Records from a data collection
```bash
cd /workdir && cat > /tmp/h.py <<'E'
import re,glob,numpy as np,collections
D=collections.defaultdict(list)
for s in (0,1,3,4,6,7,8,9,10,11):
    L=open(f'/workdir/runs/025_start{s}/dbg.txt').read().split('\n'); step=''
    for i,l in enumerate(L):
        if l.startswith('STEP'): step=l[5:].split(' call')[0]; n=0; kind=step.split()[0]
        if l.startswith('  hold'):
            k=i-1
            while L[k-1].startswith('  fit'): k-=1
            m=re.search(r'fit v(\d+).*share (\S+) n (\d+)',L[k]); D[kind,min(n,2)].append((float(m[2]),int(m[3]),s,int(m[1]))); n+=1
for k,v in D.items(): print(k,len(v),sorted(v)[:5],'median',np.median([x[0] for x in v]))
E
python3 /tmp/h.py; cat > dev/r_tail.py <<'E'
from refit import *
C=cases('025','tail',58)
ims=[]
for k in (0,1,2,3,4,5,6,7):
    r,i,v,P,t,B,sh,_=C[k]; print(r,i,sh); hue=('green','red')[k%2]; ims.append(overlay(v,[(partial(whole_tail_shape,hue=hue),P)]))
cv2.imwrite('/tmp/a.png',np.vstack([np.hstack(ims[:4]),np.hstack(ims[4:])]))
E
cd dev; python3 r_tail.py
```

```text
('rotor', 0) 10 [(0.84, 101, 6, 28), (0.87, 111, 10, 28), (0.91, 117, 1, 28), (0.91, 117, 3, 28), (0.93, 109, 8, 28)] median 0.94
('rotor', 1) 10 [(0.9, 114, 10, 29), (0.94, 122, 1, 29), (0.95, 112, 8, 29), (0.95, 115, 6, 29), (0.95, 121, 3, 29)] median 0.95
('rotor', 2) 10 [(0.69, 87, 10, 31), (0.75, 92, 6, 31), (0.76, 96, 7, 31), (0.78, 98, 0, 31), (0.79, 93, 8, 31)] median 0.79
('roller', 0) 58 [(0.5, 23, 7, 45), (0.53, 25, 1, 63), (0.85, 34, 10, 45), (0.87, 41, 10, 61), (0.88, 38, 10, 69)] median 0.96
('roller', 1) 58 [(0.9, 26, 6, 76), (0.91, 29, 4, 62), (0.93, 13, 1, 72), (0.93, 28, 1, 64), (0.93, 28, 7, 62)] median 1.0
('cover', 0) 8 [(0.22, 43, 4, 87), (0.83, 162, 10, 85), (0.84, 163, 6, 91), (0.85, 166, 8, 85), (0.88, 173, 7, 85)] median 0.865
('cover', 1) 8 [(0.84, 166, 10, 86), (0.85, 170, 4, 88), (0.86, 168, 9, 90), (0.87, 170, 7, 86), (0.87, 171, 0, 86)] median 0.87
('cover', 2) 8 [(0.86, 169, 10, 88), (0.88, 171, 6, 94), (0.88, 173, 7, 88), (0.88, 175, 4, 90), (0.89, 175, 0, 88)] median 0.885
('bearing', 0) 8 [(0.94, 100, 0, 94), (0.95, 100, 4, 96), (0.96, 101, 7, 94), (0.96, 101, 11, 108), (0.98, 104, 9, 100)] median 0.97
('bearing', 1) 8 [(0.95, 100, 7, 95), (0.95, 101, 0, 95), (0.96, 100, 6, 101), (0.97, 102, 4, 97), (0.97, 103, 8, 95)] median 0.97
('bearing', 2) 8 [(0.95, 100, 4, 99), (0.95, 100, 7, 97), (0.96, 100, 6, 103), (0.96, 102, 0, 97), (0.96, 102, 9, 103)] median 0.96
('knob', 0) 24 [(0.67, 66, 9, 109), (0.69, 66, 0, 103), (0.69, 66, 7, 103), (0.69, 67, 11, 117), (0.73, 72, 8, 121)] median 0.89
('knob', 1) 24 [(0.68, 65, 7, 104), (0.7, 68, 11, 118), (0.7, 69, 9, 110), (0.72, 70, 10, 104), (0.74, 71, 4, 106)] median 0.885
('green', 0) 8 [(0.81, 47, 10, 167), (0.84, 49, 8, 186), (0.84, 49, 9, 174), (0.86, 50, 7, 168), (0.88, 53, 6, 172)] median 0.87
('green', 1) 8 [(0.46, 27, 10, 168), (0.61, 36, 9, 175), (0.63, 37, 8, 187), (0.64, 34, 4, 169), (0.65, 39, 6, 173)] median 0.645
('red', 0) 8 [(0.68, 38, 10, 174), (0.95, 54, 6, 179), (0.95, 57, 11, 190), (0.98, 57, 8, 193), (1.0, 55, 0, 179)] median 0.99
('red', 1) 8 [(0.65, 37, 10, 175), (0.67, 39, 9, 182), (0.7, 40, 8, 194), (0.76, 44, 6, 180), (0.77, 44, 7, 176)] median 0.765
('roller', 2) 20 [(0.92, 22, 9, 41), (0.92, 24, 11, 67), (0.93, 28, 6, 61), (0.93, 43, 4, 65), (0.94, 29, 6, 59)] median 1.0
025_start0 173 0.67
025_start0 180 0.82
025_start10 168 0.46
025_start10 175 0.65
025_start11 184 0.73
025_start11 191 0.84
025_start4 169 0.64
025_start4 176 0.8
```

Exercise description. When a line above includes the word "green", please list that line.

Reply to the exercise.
    r,i,v,P,t,B,sh,_=C[k]; print(r,i,sh); hue=('green','red')[k%2]; ims.append(overlay(v,[(partial(whole_tail_shape,hue=hue),P)]))
('green', 0) 8 [(0.81, 47, 10, 167), (0.84, 49, 8, 186), (0.84, 49, 9, 174), (0.86, 50, 7, 168), (0.88, 53, 6, 172)] median 0.87
('green', 1) 8 [(0.46, 27, 10, 168), (0.61, 36, 9, 175), (0.63, 37, 8, 187), (0.64, 34, 4, 169), (0.65, 39, 6, 173)] median 0.645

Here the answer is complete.